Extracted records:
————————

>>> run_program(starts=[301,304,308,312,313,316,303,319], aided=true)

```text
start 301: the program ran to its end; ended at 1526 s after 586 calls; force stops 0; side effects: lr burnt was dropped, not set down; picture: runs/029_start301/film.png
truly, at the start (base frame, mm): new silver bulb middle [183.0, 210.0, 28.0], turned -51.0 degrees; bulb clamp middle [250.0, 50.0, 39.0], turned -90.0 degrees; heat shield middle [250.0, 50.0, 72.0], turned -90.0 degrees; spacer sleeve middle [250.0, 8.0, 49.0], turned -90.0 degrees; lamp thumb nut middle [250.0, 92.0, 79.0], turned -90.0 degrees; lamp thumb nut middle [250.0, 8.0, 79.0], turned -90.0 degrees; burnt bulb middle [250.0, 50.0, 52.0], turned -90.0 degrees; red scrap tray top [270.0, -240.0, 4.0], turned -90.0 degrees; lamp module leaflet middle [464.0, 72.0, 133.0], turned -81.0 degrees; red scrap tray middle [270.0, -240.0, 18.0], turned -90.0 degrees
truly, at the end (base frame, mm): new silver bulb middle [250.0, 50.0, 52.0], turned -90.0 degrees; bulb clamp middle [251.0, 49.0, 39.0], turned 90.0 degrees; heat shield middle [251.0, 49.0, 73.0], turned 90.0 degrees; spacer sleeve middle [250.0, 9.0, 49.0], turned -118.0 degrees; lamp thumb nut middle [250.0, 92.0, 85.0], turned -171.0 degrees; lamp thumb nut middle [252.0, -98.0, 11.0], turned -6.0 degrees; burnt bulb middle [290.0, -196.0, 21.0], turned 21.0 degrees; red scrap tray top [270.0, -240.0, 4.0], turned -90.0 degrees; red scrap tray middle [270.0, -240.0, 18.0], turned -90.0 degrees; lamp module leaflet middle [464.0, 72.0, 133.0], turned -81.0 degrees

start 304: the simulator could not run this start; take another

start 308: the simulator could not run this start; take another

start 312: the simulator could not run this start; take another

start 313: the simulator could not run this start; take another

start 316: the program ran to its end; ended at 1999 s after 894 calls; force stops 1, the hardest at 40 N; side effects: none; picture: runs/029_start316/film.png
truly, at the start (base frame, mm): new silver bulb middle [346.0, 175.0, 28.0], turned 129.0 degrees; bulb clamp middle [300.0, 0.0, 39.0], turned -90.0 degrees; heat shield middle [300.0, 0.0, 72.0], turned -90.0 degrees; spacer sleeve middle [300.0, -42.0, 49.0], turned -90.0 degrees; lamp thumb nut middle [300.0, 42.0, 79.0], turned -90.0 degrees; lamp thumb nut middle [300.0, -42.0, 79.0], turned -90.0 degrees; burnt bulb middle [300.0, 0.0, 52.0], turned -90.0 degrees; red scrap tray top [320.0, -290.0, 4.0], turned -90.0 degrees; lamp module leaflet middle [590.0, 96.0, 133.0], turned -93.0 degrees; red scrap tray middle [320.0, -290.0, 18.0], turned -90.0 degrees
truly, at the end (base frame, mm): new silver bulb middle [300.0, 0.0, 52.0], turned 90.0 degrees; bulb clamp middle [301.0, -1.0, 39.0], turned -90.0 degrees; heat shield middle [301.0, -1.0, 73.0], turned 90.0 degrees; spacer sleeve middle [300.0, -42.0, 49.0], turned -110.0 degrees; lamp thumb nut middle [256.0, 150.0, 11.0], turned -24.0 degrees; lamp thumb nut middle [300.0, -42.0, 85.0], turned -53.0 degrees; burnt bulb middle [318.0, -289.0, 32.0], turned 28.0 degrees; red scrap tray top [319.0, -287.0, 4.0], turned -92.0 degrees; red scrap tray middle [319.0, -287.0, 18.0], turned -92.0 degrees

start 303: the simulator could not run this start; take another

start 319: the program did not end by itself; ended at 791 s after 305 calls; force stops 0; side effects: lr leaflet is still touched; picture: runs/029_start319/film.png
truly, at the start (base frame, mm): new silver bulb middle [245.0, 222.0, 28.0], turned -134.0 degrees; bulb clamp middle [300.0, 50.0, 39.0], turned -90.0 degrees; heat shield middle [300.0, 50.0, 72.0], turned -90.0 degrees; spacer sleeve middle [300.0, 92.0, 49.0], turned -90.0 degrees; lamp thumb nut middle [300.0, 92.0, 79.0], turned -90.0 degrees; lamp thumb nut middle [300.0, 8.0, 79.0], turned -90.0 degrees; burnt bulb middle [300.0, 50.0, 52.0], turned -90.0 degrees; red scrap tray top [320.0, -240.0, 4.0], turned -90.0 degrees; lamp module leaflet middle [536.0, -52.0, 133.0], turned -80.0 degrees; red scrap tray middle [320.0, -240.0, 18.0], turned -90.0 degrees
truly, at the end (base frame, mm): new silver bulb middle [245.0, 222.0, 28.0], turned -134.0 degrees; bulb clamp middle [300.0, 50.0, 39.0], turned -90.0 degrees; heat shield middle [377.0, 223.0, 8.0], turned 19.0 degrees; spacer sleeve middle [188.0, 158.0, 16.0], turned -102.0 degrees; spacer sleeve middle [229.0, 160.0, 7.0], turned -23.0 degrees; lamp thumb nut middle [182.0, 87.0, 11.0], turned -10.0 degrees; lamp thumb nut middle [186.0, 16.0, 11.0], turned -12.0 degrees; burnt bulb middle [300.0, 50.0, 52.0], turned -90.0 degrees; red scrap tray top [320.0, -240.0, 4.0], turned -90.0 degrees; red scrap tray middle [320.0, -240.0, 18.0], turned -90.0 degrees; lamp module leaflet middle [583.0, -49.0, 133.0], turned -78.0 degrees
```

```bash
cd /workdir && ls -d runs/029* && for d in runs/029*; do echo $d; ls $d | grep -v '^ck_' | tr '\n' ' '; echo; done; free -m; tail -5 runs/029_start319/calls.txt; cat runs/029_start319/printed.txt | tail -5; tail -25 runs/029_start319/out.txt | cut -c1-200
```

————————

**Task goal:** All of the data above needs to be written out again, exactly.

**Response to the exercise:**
>>> run_program(starts=[301,304,308,312,313,316,303,319], aided=true)

```text
start 301: the program ran to its end; ended at 1526 s after 586 calls; force stops 0; side effects: lr burnt was dropped, not set down; picture: runs/029_start301/film.png
truly, at the start (base frame, mm): new silver bulb middle [183.0, 210.0, 28.0], turned -51.0 degrees; bulb clamp middle [250.0, 50.0, 39.0], turned -90.0 degrees; heat shield middle [250.0, 50.0, 72.0], turned -90.0 degrees; spacer sleeve middle [250.0, 8.0, 49.0], turned -90.0 degrees; lamp thumb nut middle [250.0, 92.0, 79.0], turned -90.0 degrees; lamp thumb nut middle [250.0, 8.0, 79.0], turned -90.0 degrees; burnt bulb middle [250.0, 50.0, 52.0], turned -90.0 degrees; red scrap tray top [270.0, -240.0, 4.0], turned -90.0 degrees; lamp module leaflet middle [464.0, 72.0, 133.0], turned -81.0 degrees; red scrap tray middle [270.0, -240.0, 18.0], turned -90.0 degrees
truly, at the end (base frame, mm): new silver bulb middle [250.0, 50.0, 52.0], turned -90.0 degrees; bulb clamp middle [251.0, 49.0, 39.0], turned 90.0 degrees; heat shield middle [251.0, 49.0, 73.0], turned 90.0 degrees; spacer sleeve middle [250.0, 9.0, 49.0], turned -118.0 degrees; lamp thumb nut middle [250.0, 92.0, 85.0], turned -171.0 degrees; lamp thumb nut middle [252.0, -98.0, 11.0], turned -6.0 degrees; burnt bulb middle [290.0, -196.0, 21.0], turned 21.0 degrees; red scrap tray top [270.0, -240.0, 4.0], turned -90.0 degrees; red scrap tray middle [270.0, -240.0, 18.0], turned -90.0 degrees; lamp module leaflet middle [464.0, 72.0, 133.0], turned -81.0 degrees

start 304: the simulator could not run this start; take another

start 308: the simulator could not run this start; take another

start 312: the simulator could not run this start; take another

start 313: the simulator could not run this start; take another

start 316: the program ran to its end; ended at 1999 s after 894 calls; force stops 1, the hardest at 40 N; side effects: none; picture: runs/029_start316/film.png
truly, at the start (base frame, mm): new silver bulb middle [346.0, 175.0, 28.0], turned 129.0 degrees; bulb clamp middle [300.0, 0.0, 39.0], turned -90.0 degrees; heat shield middle [300.0, 0.0, 72.0], turned -90.0 degrees; spacer sleeve middle [300.0, -42.0, 49.0], turned -90.0 degrees; lamp thumb nut middle [300.0, 42.0, 79.0], turned -90.0 degrees; lamp thumb nut middle [300.0, -42.0, 79.0], turned -90.0 degrees; burnt bulb middle [300.0, 0.0, 52.0], turned -90.0 degrees; red scrap tray top [320.0, -290.0, 4.0], turned -90.0 degrees; lamp module leaflet middle [590.0, 96.0, 133.0], turned -93.0 degrees; red scrap tray middle [320.0, -290.0, 18.0], turned -90.0 degrees
truly, at the end (base frame, mm): new silver bulb middle [300.0, 0.0, 52.0], turned 90.0 degrees; bulb clamp middle [301.0, -1.0, 39.0], turned -90.0 degrees; heat shield middle [301.0, -1.0, 73.0], turned 90.0 degrees; spacer sleeve middle [300.0, -42.0, 49.0], turned -110.0 degrees; lamp thumb nut middle [256.0, 150.0, 11.0], turned -24.0 degrees; lamp thumb nut middle [300.0, -42.0, 85.0], turned -53.0 degrees; burnt bulb middle [318.0, -289.0, 32.0], turned 28.0 degrees; red scrap tray top [319.0, -287.0, 4.0], turned -92.0 degrees; red scrap tray middle [319.0, -287.0, 18.0], turned -92.0 degrees

start 303: the simulator could not run this start; take another

start 319: the program did not end by itself; ended at 791 s after 305 calls; force stops 0; side effects: lr leaflet is still touched; picture: runs/029_start319/film.png
truly, at the start (base frame, mm): new silver bulb middle [245.0, 222.0, 28.0], turned -134.0 degrees; bulb clamp middle [300.0, 50.0, 39.0], turned -90.0 degrees; heat shield middle [300.0, 50.0, 72.0], turned -90.0 degrees; spacer sleeve middle [300.0, 92.0, 49.0], turned -90.0 degrees; lamp thumb nut middle [300.0, 92.0, 79.0], turned -90.0 degrees; lamp thumb nut middle [300.0, 8.0, 79.0], turned -90.0 degrees; burnt bulb middle [300.0, 50.0, 52.0], turned -90.0 degrees; red scrap tray top [320.0, -240.0, 4.0], turned -90.0 degrees; lamp module leaflet middle [536.0, -52.0, 133.0], turned -80.0 degrees; red scrap tray middle [320.0, -240.0, 18.0], turned -90.0 degrees
truly, at the end (base frame, mm): new silver bulb middle [245.0, 222.0, 28.0], turned -134.0 degrees; bulb clamp middle [300.0, 50.0, 39.0], turned -90.0 degrees; heat shield middle [377.0, 223.0, 8.0], turned 19.0 degrees; spacer sleeve middle [188.0, 158.0, 16.0], turned -102.0 degrees; spacer sleeve middle [229.0, 160.0, 7.0], turned -23.0 degrees; lamp thumb nut middle [182.0, 87.0, 11.0], turned -10.0 degrees; lamp thumb nut middle [186.0, 16.0, 11.0], turned -12.0 degrees; burnt bulb middle [300.0, 50.0, 52.0], turned -90.0 degrees; red scrap tray top [320.0, -240.0, 4.0], turned -90.0 degrees; red scrap tray middle [320.0, -240.0, 18.0], turned -90.0 degrees; lamp module leaflet middle [583.0, -49.0, 133.0], turned -78.0 degrees
```

```bash
cd /workdir && ls -d runs/029* && for d in runs/029*; do echo $d; ls $d | grep -v '^ck_' | tr '\n' ' '; echo; done; free -m; tail -5 runs/029_start319/calls.txt; cat runs/029_start319/printed.txt | tail -5; tail -25 runs/029_start319/out.txt | cut -c1-200
```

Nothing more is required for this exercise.